Entretanto, a Teoria Subjetiva de Savigny, principalmente nesse ponto, não sustentou as críticas e questionamentos feitos pela doutrina. O direito contemporâneo não pode afirmar que o arrendatário, locatário e usufrutuário, por exemplo, não possuem a posse da coisa, negando a eles os direitos possessórios simplesmente por possuir a coisa com animo nomine alieno. Eles podem e devem ajuizar as ações possessórias, por exemplo, caso haja esbulho ou turbação do seu direito.

Ihering, ex-aluno de Savigny, contestou esse ponto da Teoria Subjetiva ao afirmar que um bandido, por exemplo, que arrebata a coisa, vindo a adquirir a posse de um imóvel, possuirá, segundo a Teoria Subjetiva, proteção ao seu direito sucessório por meio das ações possessórias contra quem não possuir melhor posse; já aquela pessoa que, por sua vez, detém a posse do bem de maneira justa (usufrutuário, verbi gratia) não poderá proteger-se juridicamente. Este estaria excluído de todo e qualquer direito, não somente no que tange à relação possessória. Não poderá nem se proteger em face daquele para o qual se obrigou a devolver a coisa no termo do arrendamento ou da locação. (SAVIGNY apud GONÇALVES, 2012).

Há, portanto, uma falha nessa teoria. Ao perceber isso, Friedrich Karl Von Savigny procurou uma solução para a sua teoria e criou uma terceira categoria além da posse e da propriedade, que denominou de posse derivada, que ocorrerá quando houver transferência dos direitos possessórios, mas não do direito de propriedade. (GOMES apud GONÇALVES, 2012).

Rizzardo (apud GONÇALVES, 2012) afirma que Savigny, ao admitir a posse sem a intenção de dono, contrariando a Teoria Subjetiva, criada por ele próprio, demonstra uma incoerência no seu pensamento, ainda que tenha tentado fazer uma distinção entre a intenção exigida para a posse e as possibilidades decorrentes e constantes no direito de propriedade.

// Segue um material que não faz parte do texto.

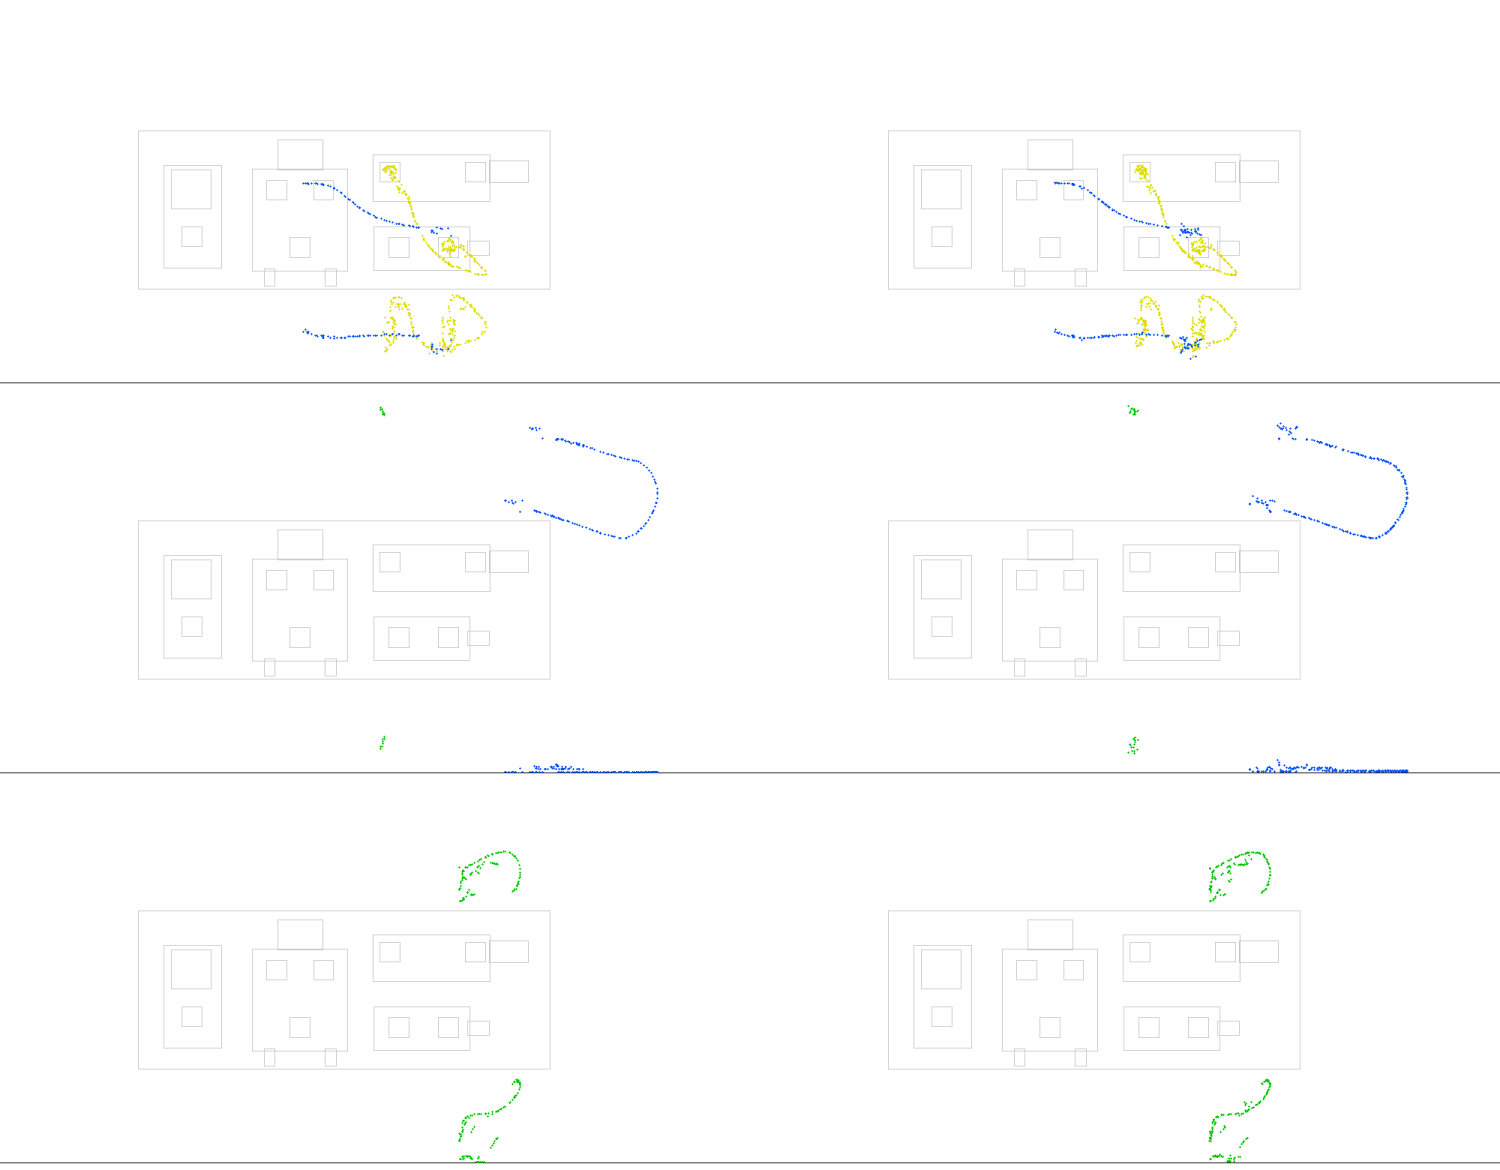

No primeiro caso, a vontade seria de apenas representar (animus repraesentandi). No outro, por sua vez, a vontade do arrendatário, locatário e usufrutuário estariam representando o arrendante, o locador ou o nu-proprietário, que é uma situação diferente daquela que de fato ocorre.

Note-se que tanto o conceito de corpus quanto o conceito de animus sofreram modificações dentro da teoria subjetiva de Savigny. O primeiro, que, em um primeiro momento, era considerado o simples contato físico com a coisa, passou a ser considerada a mera possibilidade de ter esse contato físico, não exigindo, necessariamente, que esse contato físico seja constante. Quanto ao animus, houve uma evolução para que pudesse abarcar também os direitos reais, inclusive no que tange aos bens sem corpo físico, e não somente o domínio. (GONÇALVES, 2012).

Embora falha sua doutrina, é inegável que o grande mérito de Savigny foi o de identificar a autonomia da posse. Cristiano Chaves de Farias e Nelson Rosenvald, ao identificar as descobertas da teoria subjetiva de Savigny, dissertam que o uso dos bens passa a ter relevância, independentemente de ser propriedade, e a titularidade formal desse direito subjetivo não acaba com todas as possibilidades de amparo jurídico. A posse começa a ser vista como um fato que merece uma tutela, que decorre da necessidade de proteger o possuidor, manter a paz social e estabilizar as relações jurídicas. Complementando,

A posse seria um fato na origem e um direito nas consequências, pois confere ao possuidor a faculdade de invocar os interditos possessórios quando o estado de fato for objeto de violação, sem que isto implique qualquer ligação com o direito de propriedade e a pretensão reivindicatória dela emanada. (2009, p. 30-31, grifos nossos).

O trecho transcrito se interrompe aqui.